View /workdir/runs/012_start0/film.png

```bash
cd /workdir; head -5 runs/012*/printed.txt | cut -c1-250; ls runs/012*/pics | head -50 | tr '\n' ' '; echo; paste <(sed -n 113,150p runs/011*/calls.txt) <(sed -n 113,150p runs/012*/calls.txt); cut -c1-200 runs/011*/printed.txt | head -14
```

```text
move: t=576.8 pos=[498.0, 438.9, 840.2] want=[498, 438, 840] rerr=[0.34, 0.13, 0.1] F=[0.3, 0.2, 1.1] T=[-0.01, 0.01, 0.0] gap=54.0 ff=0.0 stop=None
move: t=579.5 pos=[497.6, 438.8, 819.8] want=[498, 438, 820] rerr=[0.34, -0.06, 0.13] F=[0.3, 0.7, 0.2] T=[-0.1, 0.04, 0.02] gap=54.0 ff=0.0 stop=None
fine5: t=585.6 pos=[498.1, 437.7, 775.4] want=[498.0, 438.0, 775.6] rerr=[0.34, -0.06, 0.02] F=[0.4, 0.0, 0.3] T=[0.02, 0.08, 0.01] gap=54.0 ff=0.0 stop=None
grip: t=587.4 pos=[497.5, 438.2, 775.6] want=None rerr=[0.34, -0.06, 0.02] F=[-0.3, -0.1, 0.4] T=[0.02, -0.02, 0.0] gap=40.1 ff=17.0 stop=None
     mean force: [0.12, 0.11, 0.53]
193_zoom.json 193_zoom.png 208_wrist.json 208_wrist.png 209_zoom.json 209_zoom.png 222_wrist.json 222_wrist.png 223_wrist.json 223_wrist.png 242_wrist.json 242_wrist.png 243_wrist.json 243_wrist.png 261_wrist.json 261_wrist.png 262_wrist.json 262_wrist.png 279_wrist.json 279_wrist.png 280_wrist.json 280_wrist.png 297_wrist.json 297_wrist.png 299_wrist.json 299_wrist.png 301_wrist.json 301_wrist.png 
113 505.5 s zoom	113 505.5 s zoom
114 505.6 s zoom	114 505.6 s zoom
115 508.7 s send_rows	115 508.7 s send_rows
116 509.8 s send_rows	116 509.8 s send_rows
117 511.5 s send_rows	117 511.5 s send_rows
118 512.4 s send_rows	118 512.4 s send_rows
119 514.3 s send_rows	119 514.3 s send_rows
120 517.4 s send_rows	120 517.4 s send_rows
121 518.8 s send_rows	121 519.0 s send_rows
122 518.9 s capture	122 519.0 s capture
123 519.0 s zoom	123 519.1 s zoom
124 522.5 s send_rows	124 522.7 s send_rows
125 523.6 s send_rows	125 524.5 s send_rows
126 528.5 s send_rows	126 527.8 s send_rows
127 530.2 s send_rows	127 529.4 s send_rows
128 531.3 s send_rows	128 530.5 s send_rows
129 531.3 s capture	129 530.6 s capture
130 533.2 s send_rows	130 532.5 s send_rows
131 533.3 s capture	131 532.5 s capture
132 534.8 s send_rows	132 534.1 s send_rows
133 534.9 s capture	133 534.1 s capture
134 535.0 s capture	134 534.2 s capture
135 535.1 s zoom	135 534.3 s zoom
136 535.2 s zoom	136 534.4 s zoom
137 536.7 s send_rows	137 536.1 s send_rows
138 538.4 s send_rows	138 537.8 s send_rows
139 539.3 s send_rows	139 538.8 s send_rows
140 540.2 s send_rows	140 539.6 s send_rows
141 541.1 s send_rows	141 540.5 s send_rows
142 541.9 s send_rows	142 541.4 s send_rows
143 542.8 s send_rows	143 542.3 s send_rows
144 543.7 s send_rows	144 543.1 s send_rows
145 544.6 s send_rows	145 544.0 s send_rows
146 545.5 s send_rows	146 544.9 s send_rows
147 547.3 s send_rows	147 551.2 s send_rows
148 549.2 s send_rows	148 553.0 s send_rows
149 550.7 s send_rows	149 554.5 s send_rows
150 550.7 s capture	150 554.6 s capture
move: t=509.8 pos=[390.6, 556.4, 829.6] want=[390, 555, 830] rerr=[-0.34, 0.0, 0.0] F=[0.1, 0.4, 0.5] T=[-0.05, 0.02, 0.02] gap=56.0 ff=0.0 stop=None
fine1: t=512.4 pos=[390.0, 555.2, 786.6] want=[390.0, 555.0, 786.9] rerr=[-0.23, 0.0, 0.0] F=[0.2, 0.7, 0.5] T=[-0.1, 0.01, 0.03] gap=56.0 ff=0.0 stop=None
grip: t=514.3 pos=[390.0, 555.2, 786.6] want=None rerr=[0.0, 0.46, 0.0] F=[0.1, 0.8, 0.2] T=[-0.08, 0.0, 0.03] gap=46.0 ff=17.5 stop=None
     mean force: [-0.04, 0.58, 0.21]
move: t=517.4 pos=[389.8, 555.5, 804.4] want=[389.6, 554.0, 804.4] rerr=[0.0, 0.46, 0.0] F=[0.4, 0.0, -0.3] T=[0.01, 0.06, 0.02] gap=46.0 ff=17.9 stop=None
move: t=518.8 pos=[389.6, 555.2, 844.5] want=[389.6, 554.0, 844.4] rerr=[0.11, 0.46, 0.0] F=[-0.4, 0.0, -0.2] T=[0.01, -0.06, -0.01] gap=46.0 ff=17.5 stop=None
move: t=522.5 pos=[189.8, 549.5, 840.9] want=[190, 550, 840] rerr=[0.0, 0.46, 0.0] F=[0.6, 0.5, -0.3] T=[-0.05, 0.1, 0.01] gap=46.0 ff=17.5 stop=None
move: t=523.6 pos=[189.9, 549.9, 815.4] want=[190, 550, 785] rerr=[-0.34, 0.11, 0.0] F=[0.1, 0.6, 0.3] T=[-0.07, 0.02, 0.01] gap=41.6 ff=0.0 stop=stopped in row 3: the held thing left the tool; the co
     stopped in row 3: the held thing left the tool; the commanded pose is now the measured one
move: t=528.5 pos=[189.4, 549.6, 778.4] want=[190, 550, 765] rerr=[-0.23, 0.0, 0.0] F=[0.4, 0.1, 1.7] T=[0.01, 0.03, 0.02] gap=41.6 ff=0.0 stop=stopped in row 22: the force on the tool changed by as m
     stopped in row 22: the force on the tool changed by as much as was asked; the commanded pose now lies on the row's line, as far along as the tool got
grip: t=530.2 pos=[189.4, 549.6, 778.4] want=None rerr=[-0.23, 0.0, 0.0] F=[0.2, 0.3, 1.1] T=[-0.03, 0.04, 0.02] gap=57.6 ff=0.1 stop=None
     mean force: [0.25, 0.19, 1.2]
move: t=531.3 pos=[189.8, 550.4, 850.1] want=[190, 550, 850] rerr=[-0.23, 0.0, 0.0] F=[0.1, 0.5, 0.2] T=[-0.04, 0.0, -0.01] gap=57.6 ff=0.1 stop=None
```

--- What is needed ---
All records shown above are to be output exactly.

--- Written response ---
View /workdir/runs/012_start0/film.png

```bash
cd /workdir; head -5 runs/012*/printed.txt | cut -c1-250; ls runs/012*/pics | head -50 | tr '\n' ' '; echo; paste <(sed -n 113,150p runs/011*/calls.txt) <(sed -n 113,150p runs/012*/calls.txt); cut -c1-200 runs/011*/printed.txt | head -14
```

```text
move: t=576.8 pos=[498.0, 438.9, 840.2] want=[498, 438, 840] rerr=[0.34, 0.13, 0.1] F=[0.3, 0.2, 1.1] T=[-0.01, 0.01, 0.0] gap=54.0 ff=0.0 stop=None
move: t=579.5 pos=[497.6, 438.8, 819.8] want=[498, 438, 820] rerr=[0.34, -0.06, 0.13] F=[0.3, 0.7, 0.2] T=[-0.1, 0.04, 0.02] gap=54.0 ff=0.0 stop=None
fine5: t=585.6 pos=[498.1, 437.7, 775.4] want=[498.0, 438.0, 775.6] rerr=[0.34, -0.06, 0.02] F=[0.4, 0.0, 0.3] T=[0.02, 0.08, 0.01] gap=54.0 ff=0.0 stop=None
grip: t=587.4 pos=[497.5, 438.2, 775.6] want=None rerr=[0.34, -0.06, 0.02] F=[-0.3, -0.1, 0.4] T=[0.02, -0.02, 0.0] gap=40.1 ff=17.0 stop=None
     mean force: [0.12, 0.11, 0.53]
193_zoom.json 193_zoom.png 208_wrist.json 208_wrist.png 209_zoom.json 209_zoom.png 222_wrist.json 222_wrist.png 223_wrist.json 223_wrist.png 242_wrist.json 242_wrist.png 243_wrist.json 243_wrist.png 261_wrist.json 261_wrist.png 262_wrist.json 262_wrist.png 279_wrist.json 279_wrist.png 280_wrist.json 280_wrist.png 297_wrist.json 297_wrist.png 299_wrist.json 299_wrist.png 301_wrist.json 301_wrist.png 
113 505.5 s zoom	113 505.5 s zoom
114 505.6 s zoom	114 505.6 s zoom
115 508.7 s send_rows	115 508.7 s send_rows
116 509.8 s send_rows	116 509.8 s send_rows
117 511.5 s send_rows	117 511.5 s send_rows
118 512.4 s send_rows	118 512.4 s send_rows
119 514.3 s send_rows	119 514.3 s send_rows
120 517.4 s send_rows	120 517.4 s send_rows
121 518.8 s send_rows	121 519.0 s send_rows
122 518.9 s capture	122 519.0 s capture
123 519.0 s zoom	123 519.1 s zoom
124 522.5 s send_rows	124 522.7 s send_rows
125 523.6 s send_rows	125 524.5 s send_rows
126 528.5 s send_rows	126 527.8 s send_rows
127 530.2 s send_rows	127 529.4 s send_rows
128 531.3 s send_rows	128 530.5 s send_rows
129 531.3 s capture	129 530.6 s capture
130 533.2 s send_rows	130 532.5 s send_rows
131 533.3 s capture	131 532.5 s capture
132 534.8 s send_rows	132 534.1 s send_rows
133 534.9 s capture	133 534.1 s capture
134 535.0 s capture	134 534.2 s capture
135 535.1 s zoom	135 534.3 s zoom
136 535.2 s zoom	136 534.4 s zoom
137 536.7 s send_rows	137 536.1 s send_rows
138 538.4 s send_rows	138 537.8 s send_rows
139 539.3 s send_rows	139 538.8 s send_rows
140 540.2 s send_rows	140 539.6 s send_rows
141 541.1 s send_rows	141 540.5 s send_rows
142 541.9 s send_rows	142 541.4 s send_rows
143 542.8 s send_rows	143 542.3 s send_rows
144 543.7 s send_rows	144 543.1 s send_rows
145 544.6 s send_rows	145 544.0 s send_rows
146 545.5 s send_rows	146 544.9 s send_rows
147 547.3 s send_rows	147 551.2 s send_rows
148 549.2 s send_rows	148 553.0 s send_rows
149 550.7 s send_rows	149 554.5 s send_rows
150 550.7 s capture	150 554.6 s capture
move: t=509.8 pos=[390.6, 556.4, 829.6] want=[390, 555, 830] rerr=[-0.34, 0.0, 0.0] F=[0.1, 0.4, 0.5] T=[-0.05, 0.02, 0.02] gap=56.0 ff=0.0 stop=None
fine1: t=512.4 pos=[390.0, 555.2, 786.6] want=[390.0, 555.0, 786.9] rerr=[-0.23, 0.0, 0.0] F=[0.2, 0.7, 0.5] T=[-0.1, 0.01, 0.03] gap=56.0 ff=0.0 stop=None
grip: t=514.3 pos=[390.0, 555.2, 786.6] want=None rerr=[0.0, 0.46, 0.0] F=[0.1, 0.8, 0.2] T=[-0.08, 0.0, 0.03] gap=46.0 ff=17.5 stop=None
     mean force: [-0.04, 0.58, 0.21]
move: t=517.4 pos=[389.8, 555.5, 804.4] want=[389.6, 554.0, 804.4] rerr=[0.0, 0.46, 0.0] F=[0.4, 0.0, -0.3] T=[0.01, 0.06, 0.02] gap=46.0 ff=17.9 stop=None
move: t=518.8 pos=[389.6, 555.2, 844.5] want=[389.6, 554.0, 844.4] rerr=[0.11, 0.46, 0.0] F=[-0.4, 0.0, -0.2] T=[0.01, -0.06, -0.01] gap=46.0 ff=17.5 stop=None
move: t=522.5 pos=[189.8, 549.5, 840.9] want=[190, 550, 840] rerr=[0.0, 0.46, 0.0] F=[0.6, 0.5, -0.3] T=[-0.05, 0.1, 0.01] gap=46.0 ff=17.5 stop=None
move: t=523.6 pos=[189.9, 549.9, 815.4] want=[190, 550, 785] rerr=[-0.34, 0.11, 0.0] F=[0.1, 0.6, 0.3] T=[-0.07, 0.02, 0.01] gap=41.6 ff=0.0 stop=stopped in row 3: the held thing left the tool; the co
     stopped in row 3: the held thing left the tool; the commanded pose is now the measured one
move: t=528.5 pos=[189.4, 549.6, 778.4] want=[190, 550, 765] rerr=[-0.23, 0.0, 0.0] F=[0.4, 0.1, 1.7] T=[0.01, 0.03, 0.02] gap=41.6 ff=0.0 stop=stopped in row 22: the force on the tool changed by as m
     stopped in row 22: the force on the tool changed by as much as was asked; the commanded pose now lies on the row's line, as far along as the tool got
grip: t=530.2 pos=[189.4, 549.6, 778.4] want=None rerr=[-0.23, 0.0, 0.0] F=[0.2, 0.3, 1.1] T=[-0.03, 0.04, 0.02] gap=57.6 ff=0.1 stop=None
     mean force: [0.25, 0.19, 1.2]
move: t=531.3 pos=[189.8, 550.4, 850.1] want=[190, 550, 850] rerr=[-0.23, 0.0, 0.0] F=[0.1, 0.5, 0.2] T=[-0.04, 0.0, -0.01] gap=57.6 ff=0.1 stop=None
```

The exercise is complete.